Kleffman also asserted that the relevant legislative history supported his construction by relying on a legislative analysis of a subsequent bill that amended section 17529.5(a)(2) in 2004. This legislative analysis stated that the federal CAN-SPAM Act did not preempt the right of action under State law against those who send spam "with misleading or falsified headers." The court, however, denied this position by stating that the analysis just ensured the private right of action under State law against spammers who use falsified headers and Kleffman overstated the significance of the imprecise and summary language in the isolated statement. Furthermore, the court found that the legislative history of the 2004 amendment rather reflected a careful and purposeful distinction between the terms "misrepresented" and "misleading."

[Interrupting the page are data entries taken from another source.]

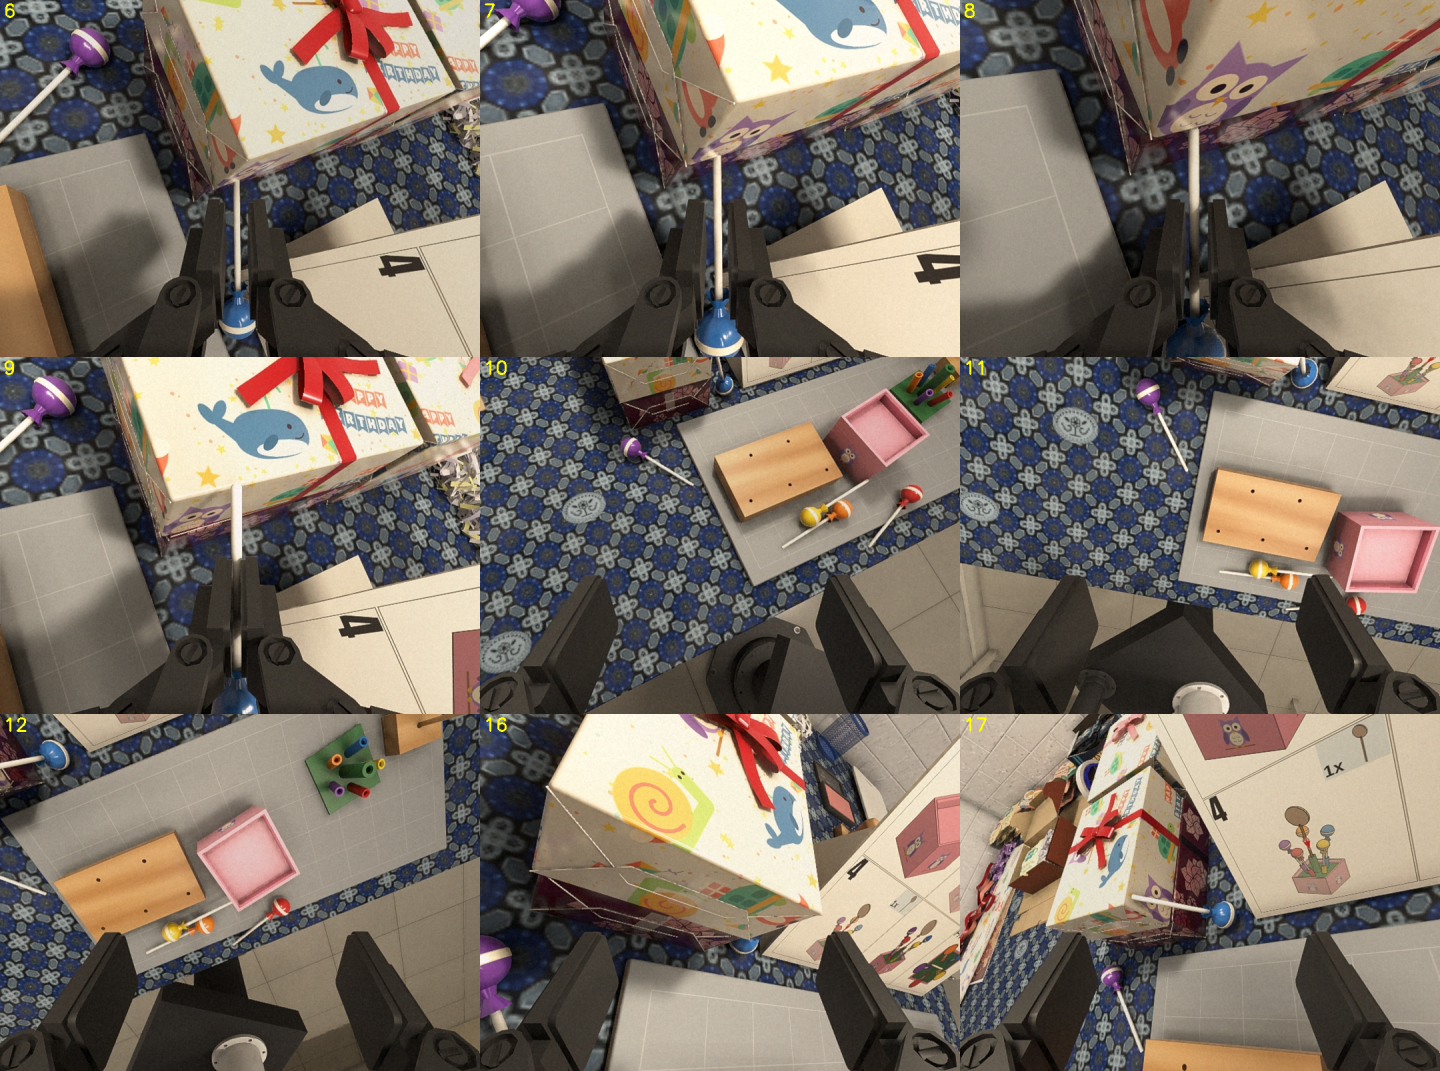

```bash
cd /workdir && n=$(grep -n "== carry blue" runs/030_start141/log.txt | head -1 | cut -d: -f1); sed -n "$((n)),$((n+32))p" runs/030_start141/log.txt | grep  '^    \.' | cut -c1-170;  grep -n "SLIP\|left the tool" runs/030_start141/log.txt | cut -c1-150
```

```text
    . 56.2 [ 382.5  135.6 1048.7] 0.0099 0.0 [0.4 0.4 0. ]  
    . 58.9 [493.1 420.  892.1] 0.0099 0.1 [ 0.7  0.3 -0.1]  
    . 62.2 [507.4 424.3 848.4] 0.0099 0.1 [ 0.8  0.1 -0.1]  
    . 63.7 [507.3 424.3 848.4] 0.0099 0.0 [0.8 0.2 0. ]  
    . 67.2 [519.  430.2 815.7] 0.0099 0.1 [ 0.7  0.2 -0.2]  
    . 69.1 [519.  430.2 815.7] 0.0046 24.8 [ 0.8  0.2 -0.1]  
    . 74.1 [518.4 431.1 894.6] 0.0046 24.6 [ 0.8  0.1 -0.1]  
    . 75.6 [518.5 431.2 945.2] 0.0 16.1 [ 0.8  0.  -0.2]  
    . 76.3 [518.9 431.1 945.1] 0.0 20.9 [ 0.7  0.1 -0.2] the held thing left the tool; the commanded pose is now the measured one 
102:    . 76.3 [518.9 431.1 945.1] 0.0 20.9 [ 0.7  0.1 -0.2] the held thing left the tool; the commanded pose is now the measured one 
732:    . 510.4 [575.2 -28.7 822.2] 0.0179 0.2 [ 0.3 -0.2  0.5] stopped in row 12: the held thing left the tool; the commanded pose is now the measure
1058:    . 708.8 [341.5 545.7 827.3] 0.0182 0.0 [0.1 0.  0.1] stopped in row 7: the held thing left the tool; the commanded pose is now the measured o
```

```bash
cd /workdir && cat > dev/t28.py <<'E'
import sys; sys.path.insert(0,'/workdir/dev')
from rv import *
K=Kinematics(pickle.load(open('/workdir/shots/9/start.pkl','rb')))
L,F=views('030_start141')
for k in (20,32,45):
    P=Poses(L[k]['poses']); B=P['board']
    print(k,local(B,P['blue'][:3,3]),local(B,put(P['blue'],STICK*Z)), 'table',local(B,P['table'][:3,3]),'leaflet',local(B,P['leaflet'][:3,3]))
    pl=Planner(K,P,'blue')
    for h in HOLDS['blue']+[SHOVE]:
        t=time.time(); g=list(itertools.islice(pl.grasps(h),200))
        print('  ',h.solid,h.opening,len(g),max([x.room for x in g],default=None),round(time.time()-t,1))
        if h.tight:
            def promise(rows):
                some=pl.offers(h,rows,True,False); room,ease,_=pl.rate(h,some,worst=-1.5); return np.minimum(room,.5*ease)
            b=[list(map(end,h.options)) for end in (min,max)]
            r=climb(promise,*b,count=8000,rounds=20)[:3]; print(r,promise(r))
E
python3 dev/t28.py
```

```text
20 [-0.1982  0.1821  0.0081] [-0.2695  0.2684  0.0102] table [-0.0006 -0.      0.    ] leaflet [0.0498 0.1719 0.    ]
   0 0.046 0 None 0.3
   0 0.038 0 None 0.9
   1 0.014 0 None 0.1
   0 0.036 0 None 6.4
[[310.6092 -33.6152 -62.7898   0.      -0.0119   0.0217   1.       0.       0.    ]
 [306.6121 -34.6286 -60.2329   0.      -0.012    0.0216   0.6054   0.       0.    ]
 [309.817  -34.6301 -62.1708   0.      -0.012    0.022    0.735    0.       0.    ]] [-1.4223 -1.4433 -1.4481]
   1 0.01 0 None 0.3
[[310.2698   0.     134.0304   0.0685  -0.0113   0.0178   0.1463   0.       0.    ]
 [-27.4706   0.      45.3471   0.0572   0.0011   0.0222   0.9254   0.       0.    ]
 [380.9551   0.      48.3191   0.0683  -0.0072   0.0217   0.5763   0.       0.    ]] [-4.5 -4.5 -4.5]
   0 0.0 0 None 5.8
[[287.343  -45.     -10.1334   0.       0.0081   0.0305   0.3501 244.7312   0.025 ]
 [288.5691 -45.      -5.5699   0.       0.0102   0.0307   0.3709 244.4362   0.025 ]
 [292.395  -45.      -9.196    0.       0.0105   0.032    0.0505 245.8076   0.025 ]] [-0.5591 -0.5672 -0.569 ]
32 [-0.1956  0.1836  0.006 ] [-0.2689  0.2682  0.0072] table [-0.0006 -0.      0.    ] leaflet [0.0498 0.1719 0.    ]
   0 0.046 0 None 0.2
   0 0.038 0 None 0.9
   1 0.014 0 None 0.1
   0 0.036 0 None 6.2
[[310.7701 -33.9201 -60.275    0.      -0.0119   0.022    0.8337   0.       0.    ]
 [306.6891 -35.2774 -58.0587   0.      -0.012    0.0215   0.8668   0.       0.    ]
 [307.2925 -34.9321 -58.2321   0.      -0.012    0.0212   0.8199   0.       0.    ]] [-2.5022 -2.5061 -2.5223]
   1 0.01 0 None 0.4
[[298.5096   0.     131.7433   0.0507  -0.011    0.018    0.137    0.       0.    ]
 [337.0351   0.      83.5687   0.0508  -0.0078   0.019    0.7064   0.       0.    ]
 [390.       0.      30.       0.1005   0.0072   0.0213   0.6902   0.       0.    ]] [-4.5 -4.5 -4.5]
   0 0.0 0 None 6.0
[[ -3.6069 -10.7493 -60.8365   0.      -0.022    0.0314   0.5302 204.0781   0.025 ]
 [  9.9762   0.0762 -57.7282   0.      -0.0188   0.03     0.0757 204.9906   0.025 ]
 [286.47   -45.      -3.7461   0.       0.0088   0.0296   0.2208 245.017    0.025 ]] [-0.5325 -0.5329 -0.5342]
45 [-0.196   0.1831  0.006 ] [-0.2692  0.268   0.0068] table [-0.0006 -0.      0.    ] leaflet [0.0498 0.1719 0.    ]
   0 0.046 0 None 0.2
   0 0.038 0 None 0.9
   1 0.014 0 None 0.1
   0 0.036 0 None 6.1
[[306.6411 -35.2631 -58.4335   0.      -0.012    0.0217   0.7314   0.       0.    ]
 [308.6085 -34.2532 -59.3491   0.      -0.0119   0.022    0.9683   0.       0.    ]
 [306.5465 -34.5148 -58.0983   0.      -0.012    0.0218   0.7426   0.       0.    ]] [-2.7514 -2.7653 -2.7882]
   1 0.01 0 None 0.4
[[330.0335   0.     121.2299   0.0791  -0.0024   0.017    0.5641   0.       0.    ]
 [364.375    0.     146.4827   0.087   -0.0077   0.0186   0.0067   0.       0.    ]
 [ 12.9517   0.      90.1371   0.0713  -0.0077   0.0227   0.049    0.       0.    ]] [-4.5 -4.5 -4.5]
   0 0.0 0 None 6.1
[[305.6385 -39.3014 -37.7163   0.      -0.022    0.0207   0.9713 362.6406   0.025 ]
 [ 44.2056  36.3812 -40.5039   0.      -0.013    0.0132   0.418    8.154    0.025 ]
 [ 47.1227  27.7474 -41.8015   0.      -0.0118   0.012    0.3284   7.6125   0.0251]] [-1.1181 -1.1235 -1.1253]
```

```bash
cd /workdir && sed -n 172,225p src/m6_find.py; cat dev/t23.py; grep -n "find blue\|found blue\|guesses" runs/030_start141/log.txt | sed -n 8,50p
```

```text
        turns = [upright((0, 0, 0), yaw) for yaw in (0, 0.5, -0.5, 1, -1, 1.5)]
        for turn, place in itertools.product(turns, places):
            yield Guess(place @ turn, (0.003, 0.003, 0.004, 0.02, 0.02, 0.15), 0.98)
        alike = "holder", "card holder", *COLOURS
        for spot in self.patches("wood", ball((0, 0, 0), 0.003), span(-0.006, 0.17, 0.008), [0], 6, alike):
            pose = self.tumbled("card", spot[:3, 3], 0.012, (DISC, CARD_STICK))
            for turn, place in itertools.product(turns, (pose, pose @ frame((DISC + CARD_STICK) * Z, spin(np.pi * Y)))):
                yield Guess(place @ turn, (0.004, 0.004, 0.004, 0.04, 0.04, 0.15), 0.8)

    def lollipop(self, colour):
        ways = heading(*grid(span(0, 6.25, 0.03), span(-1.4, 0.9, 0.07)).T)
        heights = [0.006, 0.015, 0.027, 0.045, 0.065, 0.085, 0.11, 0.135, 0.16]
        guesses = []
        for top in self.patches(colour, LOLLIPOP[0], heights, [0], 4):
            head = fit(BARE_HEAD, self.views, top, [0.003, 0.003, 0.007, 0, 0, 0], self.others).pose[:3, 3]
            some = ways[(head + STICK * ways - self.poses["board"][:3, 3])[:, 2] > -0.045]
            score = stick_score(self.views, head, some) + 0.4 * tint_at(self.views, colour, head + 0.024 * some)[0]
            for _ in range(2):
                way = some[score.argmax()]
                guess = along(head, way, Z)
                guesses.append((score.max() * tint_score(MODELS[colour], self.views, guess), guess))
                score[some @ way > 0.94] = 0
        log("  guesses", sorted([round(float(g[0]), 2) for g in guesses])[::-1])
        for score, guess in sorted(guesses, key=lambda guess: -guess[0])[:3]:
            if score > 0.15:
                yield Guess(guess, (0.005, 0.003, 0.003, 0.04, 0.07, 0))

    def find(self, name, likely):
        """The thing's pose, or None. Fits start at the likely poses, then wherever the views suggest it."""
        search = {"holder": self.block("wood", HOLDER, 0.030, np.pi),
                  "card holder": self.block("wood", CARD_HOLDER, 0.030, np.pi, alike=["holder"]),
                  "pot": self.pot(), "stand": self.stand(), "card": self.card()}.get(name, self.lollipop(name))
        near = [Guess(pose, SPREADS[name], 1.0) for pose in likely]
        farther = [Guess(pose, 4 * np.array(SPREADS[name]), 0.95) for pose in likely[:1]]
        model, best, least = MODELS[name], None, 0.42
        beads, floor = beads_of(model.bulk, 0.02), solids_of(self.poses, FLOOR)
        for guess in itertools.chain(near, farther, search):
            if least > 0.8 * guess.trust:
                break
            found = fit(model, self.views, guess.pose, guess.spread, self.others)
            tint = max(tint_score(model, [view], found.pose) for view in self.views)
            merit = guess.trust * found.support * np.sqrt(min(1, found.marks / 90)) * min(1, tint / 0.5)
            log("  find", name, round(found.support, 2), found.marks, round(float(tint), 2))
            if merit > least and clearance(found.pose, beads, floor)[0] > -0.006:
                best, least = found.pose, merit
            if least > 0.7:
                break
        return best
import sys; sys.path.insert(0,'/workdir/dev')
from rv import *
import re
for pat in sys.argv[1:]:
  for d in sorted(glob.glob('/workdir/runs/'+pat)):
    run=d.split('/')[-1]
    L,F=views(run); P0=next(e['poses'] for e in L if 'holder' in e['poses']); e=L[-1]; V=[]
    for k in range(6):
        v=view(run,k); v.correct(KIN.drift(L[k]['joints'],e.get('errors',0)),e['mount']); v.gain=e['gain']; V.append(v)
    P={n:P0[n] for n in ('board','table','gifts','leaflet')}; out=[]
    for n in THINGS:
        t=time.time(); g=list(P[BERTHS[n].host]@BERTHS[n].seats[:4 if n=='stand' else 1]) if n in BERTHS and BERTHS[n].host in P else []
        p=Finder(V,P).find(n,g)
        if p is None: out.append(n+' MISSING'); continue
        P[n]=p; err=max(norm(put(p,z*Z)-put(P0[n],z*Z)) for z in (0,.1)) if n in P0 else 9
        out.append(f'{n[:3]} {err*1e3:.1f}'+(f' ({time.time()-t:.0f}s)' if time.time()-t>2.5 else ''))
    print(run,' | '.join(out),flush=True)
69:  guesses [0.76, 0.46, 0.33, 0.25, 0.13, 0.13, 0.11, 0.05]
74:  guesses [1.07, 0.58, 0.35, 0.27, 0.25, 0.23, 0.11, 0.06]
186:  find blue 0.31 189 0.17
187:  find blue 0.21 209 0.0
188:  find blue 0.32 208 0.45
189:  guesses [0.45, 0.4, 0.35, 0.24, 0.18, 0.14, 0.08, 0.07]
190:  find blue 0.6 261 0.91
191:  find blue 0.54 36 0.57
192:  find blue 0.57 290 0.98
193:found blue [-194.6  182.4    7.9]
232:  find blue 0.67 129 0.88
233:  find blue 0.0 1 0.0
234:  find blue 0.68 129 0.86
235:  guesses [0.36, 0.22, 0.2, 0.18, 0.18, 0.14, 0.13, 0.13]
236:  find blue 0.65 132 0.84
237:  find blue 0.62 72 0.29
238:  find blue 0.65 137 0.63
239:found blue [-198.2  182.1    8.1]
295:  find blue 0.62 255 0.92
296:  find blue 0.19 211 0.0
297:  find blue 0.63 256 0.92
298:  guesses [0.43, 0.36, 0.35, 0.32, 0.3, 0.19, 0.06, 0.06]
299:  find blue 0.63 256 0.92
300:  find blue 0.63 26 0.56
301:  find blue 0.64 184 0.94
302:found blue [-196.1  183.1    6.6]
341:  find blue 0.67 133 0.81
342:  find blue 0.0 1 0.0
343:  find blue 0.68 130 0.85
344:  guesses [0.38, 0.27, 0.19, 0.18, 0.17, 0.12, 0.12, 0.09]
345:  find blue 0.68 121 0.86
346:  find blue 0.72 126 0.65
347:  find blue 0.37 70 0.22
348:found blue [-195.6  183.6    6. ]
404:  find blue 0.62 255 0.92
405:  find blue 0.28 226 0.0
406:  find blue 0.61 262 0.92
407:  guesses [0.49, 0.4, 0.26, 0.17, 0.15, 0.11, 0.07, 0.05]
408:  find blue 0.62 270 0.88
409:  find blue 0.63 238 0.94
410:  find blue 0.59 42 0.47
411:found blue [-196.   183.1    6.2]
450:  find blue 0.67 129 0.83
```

- Legislature's intention and federal preemption
The court stated that the Legislature did not intend section 17529.5(a)(2) generally to prohibit the use of multiple domain names because it addressed the subject of multiple domain names by passing another section.

The court also pointed out that the Legislature did not intend section 17529(a)(2) to make it unlawful to use a domain name that did not identify the sender. According to the court, use of a domain name that did not identify the sender was not capable of misrepresenting the sender because it did not represent any sender from the beginning. Moreover, court emphasized that the constructing section 17529.5(a)(2) as requiring sender information would bring about significant preemption problems because federal CAN-SPAM Act preempted a State law requiring commercial email to carry specific types of labels, or to follow a certain format or contain specified content.

- Uncertainty of the rule
Kleffman argued that if domain names of commercial email ads were "random", "varied", "garbled" and "nonsensical," sending of such email ads violated section 17529.5(a)(2). The court pointed out that this construction was especially problematic given that a violation of section 17529.5(a)(2) was punishable by imprisonment for up to six months because what these words meant was uncertain.

- Concern about spam filters' effectiveness
Kleffman argued the legislative history of section 17529.5(a)(2) showed Legislature's concern about limitation of spam filters. The court, however, found that references made by Kleffman to illustrate this did not have enough weight to be considered.

==Criticism against opt-out regulation==
The U.S. CAN-SPAM Act has "opt-out" regulation that allows sending commercial email without prior consent from the recipient. While on the other hand, many countries other than U.S. have introduced "opt-in" regulation that prohibits sending commercial email without obtaining prior permission from the recipient.

Sending of email ads using multiple domain names is lawful under the ruling of the Kleffman v. Vonage holdings Corp., even if aimed at avoiding spam filters. If opt-in regulation in sending commercial email were introduced, however, this kind of email-ads sending would become unlawful. For this reason, there is a criticism that the CAN-SPAM Act leaves its loop holes.